Its sense of timelessness – created both through the deep brown patination of this work, and the ridged and seemingly weathered surface, which would have been created by pressing corrugated cardboard into the wet plaster model – is enhanced by Turnbull's move at this time to do away with conventional plinth bases and instead create an integrated base, which allows the piece to stand freely on the floor, further creating an immediacy which moves it out of the sphere of 'art' and into that of 'object'. The rough and elemental quality of the two cylindrical shapes which make up the work could easily prompt a viewer to question which era the piece originated from, embodying Turnbull's statement written the same year of the work's conception in the now-iconic exhibition catalogue, This is Tomorrow at the Whitechapel Gallery: 'Sculpture used to look 'modern'; now we make objects that might have been dug up at any time during the past forty thousand years. Sculpture = totemic object. It can exist inside or outside architectural space'. (William Turnbull quoted in Amanda Davison, op. cit., pp. 34-5).
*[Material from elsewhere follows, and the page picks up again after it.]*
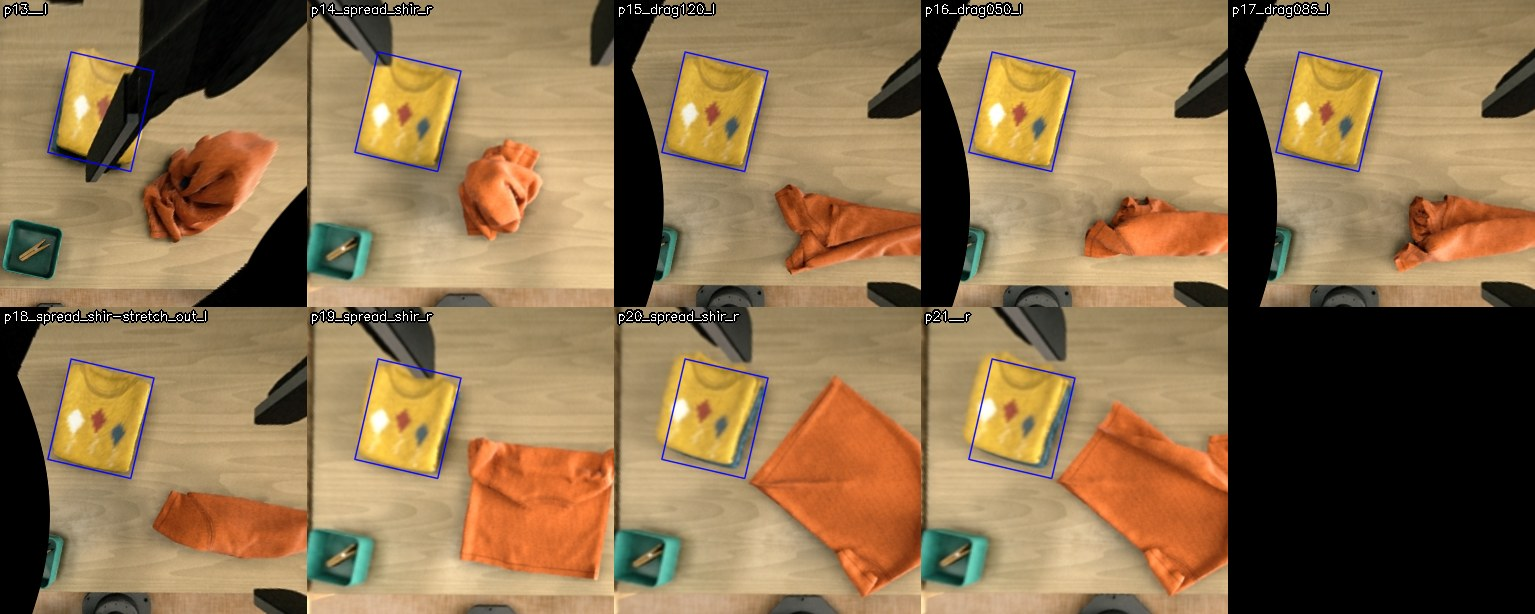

Here, then, is an abstract idol for the secular age: in vertical stature it has a totemic quality, the weight and physicality of the bronze giving it a timeless and immovable character. We are reminded of the religious function of icons, but Turnbull has stripped this back for a contemporary audience, providing instead a vessel which is open to our own interpretation. The two balanced forms evoke both movement and stasis, a moment of stillness in an ever-moving world, while the frontal quality demands our attention. As Amanda Davison has written: 'Turnbull's sacred-like ancient-seeming images stand apart from the drama of the moment and set up a challenge from possible alternative states', going on to note that: 'he suggested a state by showing its opposite; his calm pieces were a direct answer to the cacophony of the world.' (ibid., p.36).
Decoding William Turnbull's work allows an infinitely greater appreciation of each piece, but nevertheless each sculpture he created has a tangible presence, a timelessness and solemnity that is rarely found. As David Sylvester has noted – and the present lot is one such piece - 'there's a quality in some of Turnbull's figures which creates an expectation that, if some of them were placed in a simple well-lit building, it would become a temple'. (David Sylvester, 'Bronze Idols and Untitled Paintings', William Turnbull sculpture and paintings, Merrell Holberton and Serpentine Gallery, 1995, London, pp.9-10).
We are grateful to the Estate of the Artist for their assistance in cataloguing this lot.
Please note that there is a further artist's monogram stamped on the underside of the horizontal element.